覃佩這期間每天都要來一次醫院,一般早上來,晚上才走,所以唐安晏只有晚上有時間和那真影片。
躲著防著覃佩,是唐安晏迫不得已的藏匿,就像小學時偷偷藏起來的流浪小狗,每天晚上只敢借著去扔垃圾的藉口,快速的餵一點火腿腸和牛奶。
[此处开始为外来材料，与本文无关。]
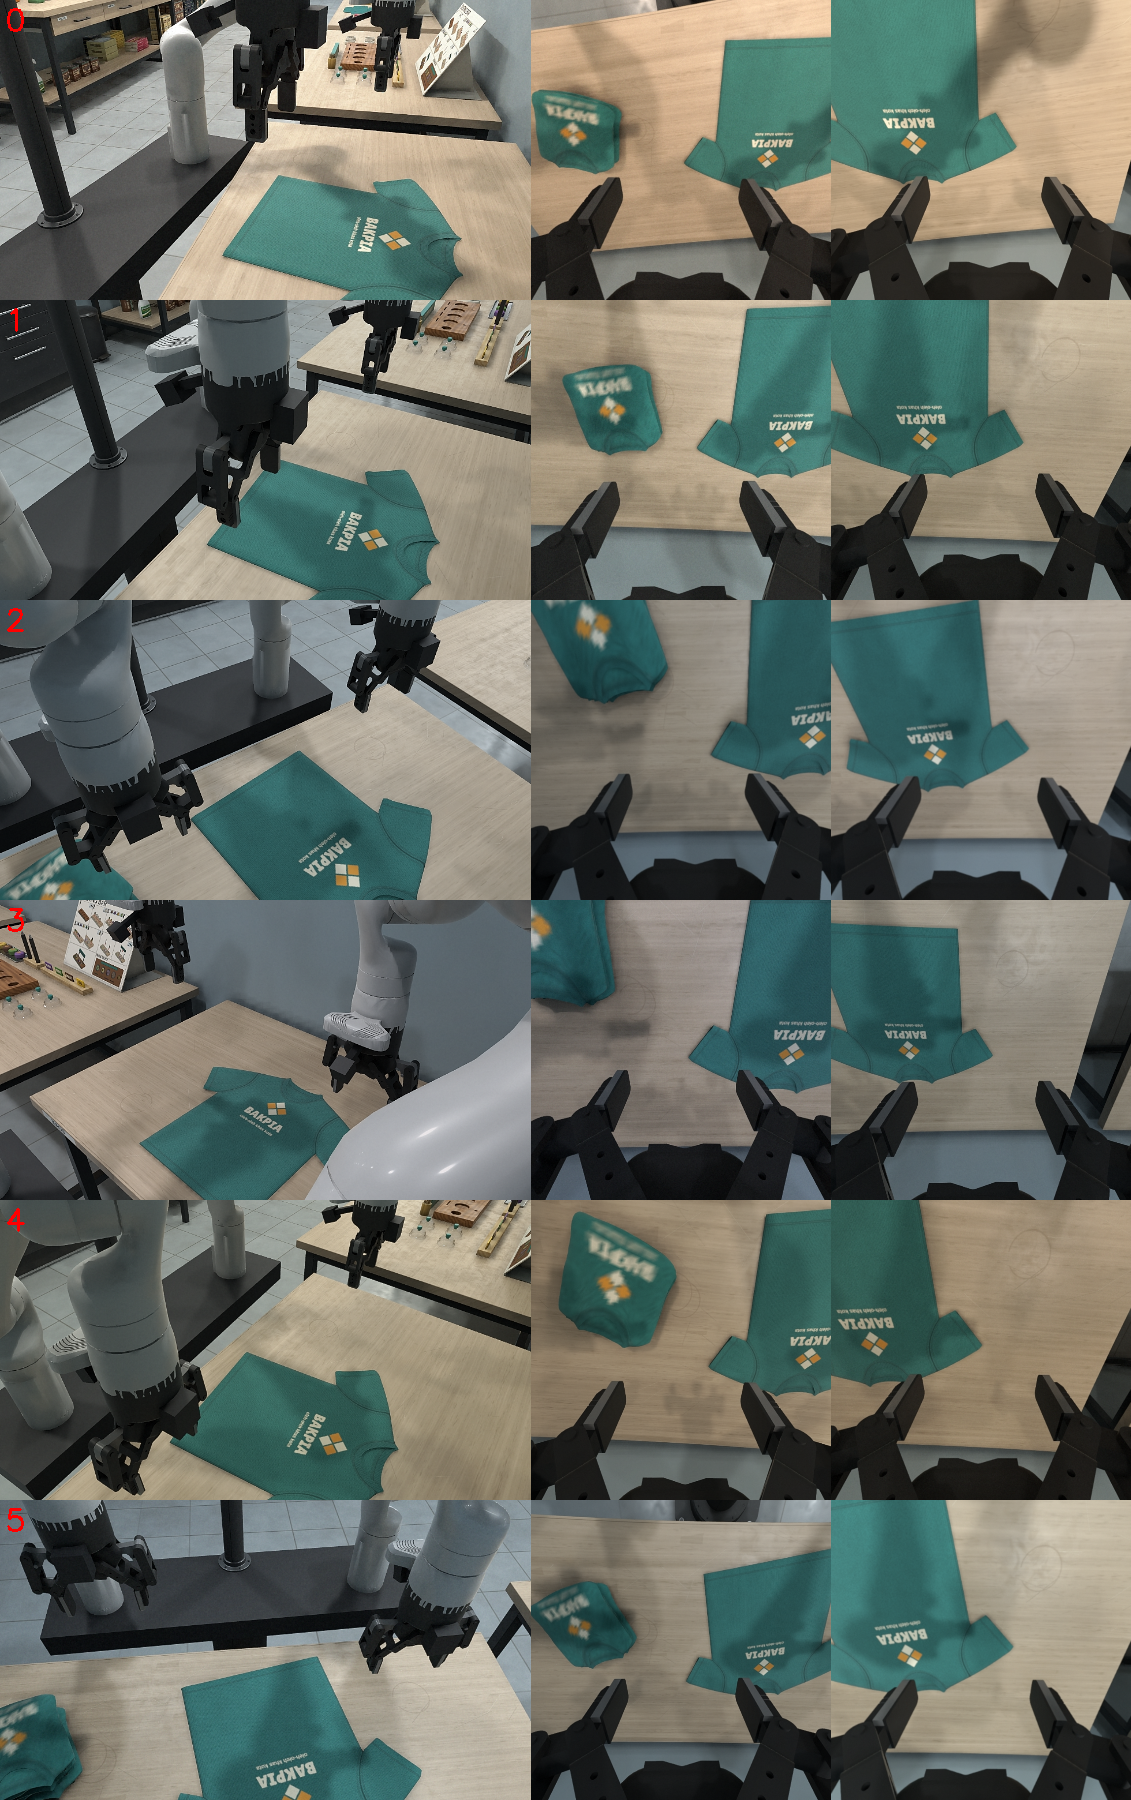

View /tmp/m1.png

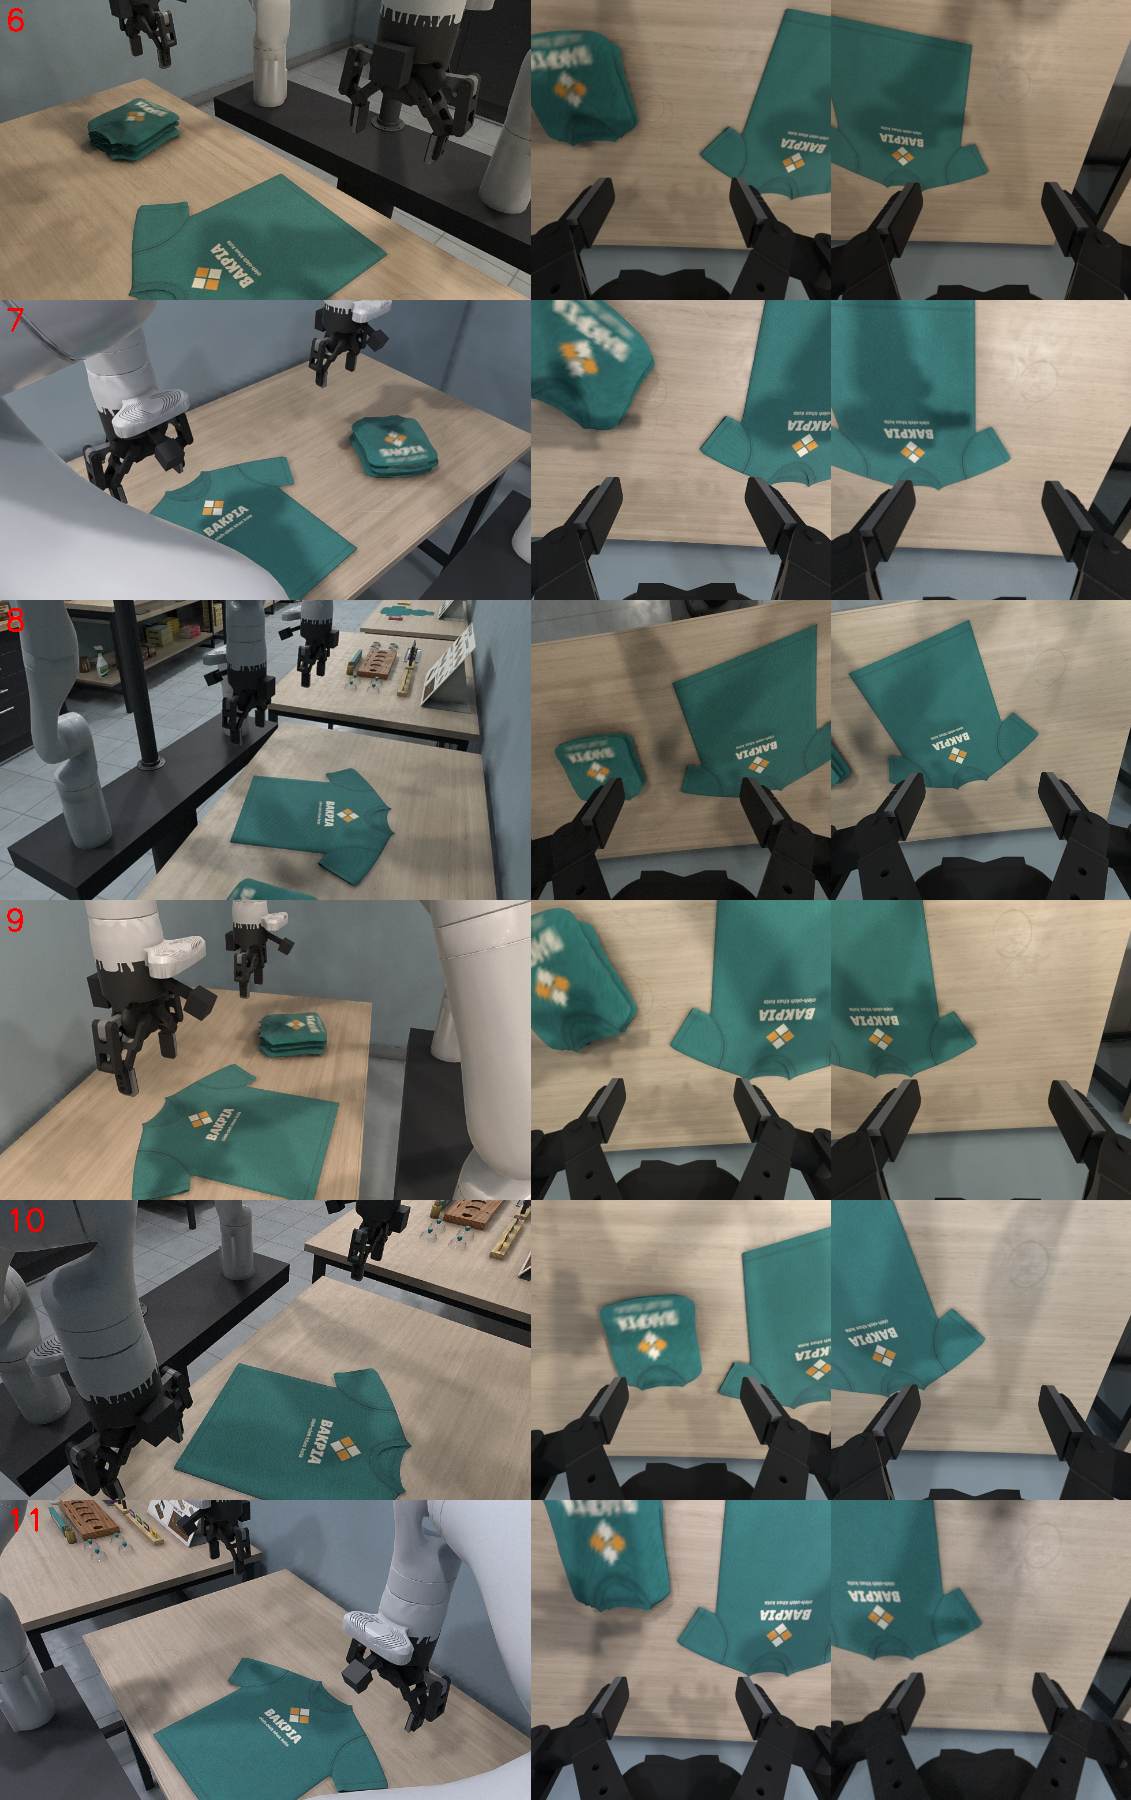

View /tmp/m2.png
後來那條流浪的小狗莫名其妙消失了,唐安晏每天還是照常時間去扔垃圾,手裡仍舊拿著一根用不到的火腿腸,堅持了一個多月,也沒等到小狗再回來。
那真則像是唐安晏失而復得的小狗。
一個山裡出生,山裡長大,又在山裡等唐安晏遇到的小狗。
唐安晏只想把這條小狗養起來,也藏起來。
爺爺在三週之後的一天突然被宣告搶救無效去世,唐安晏冷靜的處理後事,安排葬禮,體體面面的送老爺子最後一程。
覃佩因為老爺子去世衝擊很大,在醫院住了一週,唐安晏除了要處理爺爺的事情,還要忙著替覃佩打理公司。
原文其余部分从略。